Aggiungere 40 microlitri di idrossido di sodio 50 millimolare agli embrioni. Posizionare i tubi in un bagno di metallo a 95 gradi Celsius per 20 minuti, quindi vortice per 15 secondi. Aggiungere quattro microlitri di un molare Tris cloridrato a pH otto in ciascun tubo.
Centrifugare i tubi a 2000g per 10 secondi a temperatura ambiente. Trasferire il surnatante in una nuova provetta per PCR. Rimuovere un microlitro di surnatante dal tubo PCR e utilizzarlo per il sequenziamento Sanger.
Quindi conservare il surnatante rimanente a 20 gradi Celsius.

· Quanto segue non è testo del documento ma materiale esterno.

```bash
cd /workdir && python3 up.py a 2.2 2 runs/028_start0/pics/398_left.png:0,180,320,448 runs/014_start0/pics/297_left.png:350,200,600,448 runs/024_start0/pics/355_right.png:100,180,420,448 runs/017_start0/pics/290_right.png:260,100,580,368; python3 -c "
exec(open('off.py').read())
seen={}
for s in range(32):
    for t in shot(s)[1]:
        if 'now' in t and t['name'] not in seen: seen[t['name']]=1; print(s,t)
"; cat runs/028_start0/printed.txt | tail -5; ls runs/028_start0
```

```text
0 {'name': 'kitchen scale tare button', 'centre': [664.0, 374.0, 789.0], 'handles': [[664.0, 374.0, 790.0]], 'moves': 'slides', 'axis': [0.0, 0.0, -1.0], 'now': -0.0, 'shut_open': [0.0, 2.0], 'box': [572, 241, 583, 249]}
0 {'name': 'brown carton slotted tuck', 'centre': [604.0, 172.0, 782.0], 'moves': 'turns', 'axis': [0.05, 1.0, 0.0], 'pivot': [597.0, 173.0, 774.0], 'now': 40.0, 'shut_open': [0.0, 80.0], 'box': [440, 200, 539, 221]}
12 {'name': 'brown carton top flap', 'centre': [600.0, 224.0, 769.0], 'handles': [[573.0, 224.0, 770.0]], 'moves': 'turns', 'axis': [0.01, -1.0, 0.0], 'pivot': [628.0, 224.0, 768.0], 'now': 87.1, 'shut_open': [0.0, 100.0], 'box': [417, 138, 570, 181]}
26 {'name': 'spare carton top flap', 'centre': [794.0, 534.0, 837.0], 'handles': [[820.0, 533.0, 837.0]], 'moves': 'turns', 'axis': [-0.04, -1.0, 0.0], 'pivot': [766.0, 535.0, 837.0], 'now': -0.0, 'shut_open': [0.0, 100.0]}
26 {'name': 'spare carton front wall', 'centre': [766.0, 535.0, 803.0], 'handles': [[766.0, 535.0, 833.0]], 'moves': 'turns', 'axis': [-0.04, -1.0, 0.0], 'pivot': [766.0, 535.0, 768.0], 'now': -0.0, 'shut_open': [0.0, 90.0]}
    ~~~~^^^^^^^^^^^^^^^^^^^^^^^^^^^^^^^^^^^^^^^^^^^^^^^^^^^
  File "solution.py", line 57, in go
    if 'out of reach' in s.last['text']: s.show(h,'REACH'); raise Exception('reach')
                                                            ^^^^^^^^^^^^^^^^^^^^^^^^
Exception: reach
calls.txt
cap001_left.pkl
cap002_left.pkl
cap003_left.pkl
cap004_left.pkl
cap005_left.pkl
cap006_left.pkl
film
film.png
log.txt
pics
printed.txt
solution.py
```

Per analizzare i dati di sequenziamento Sanger, iniziare caricando il file di sequenziamento nella casella carica file ab1. Inserire la sequenza di gRNA di 20 coppie di basi nell'orientamento da 5' a 3' nella casella "sequenza" di invio di gRNA.
Inserite la posizione di base corrispondente nelle caselle 5'start e 3'end. Ottieni l'efficienza di editing di base facendo clic su "editing predittivo" e controllando la qualità dei dati di sequenziamento. Un modello di zebrafish con anemia blackfan di diamante è stato costruito convertendo l'adenina del codone iniziale di Tsr2 in guanina.
L'analisi EditR dei dati di sequenza ha dimostrato una sovrapposizione AG alla base adenina del codone di partenza Tsr2. Il fenotipo dei due embrioni di Tsr2 di un giorno mostrava occhi più piccoli rispetto agli embrioni di controllo. Un pericardio gonfio è stato osservato anche negli embrioni mutanti.
Al fine di ottenere un editing di base efficiente, si prega di seguire rigorosamente il principio di progettazione delle linee guida precedentemente menzionato, che è un prerequisito per il successo dell'esperimento. Modelli accurati sono essenziali per lo studio delle malattie correlate alla variante a singolo nucleotide. Lo sviluppo di SprY-ABE8e fornisce uno strumento efficace per una modellazione accurata, che aiuta a promuovere la ricerca di meccanismi e trattamenti della malattia.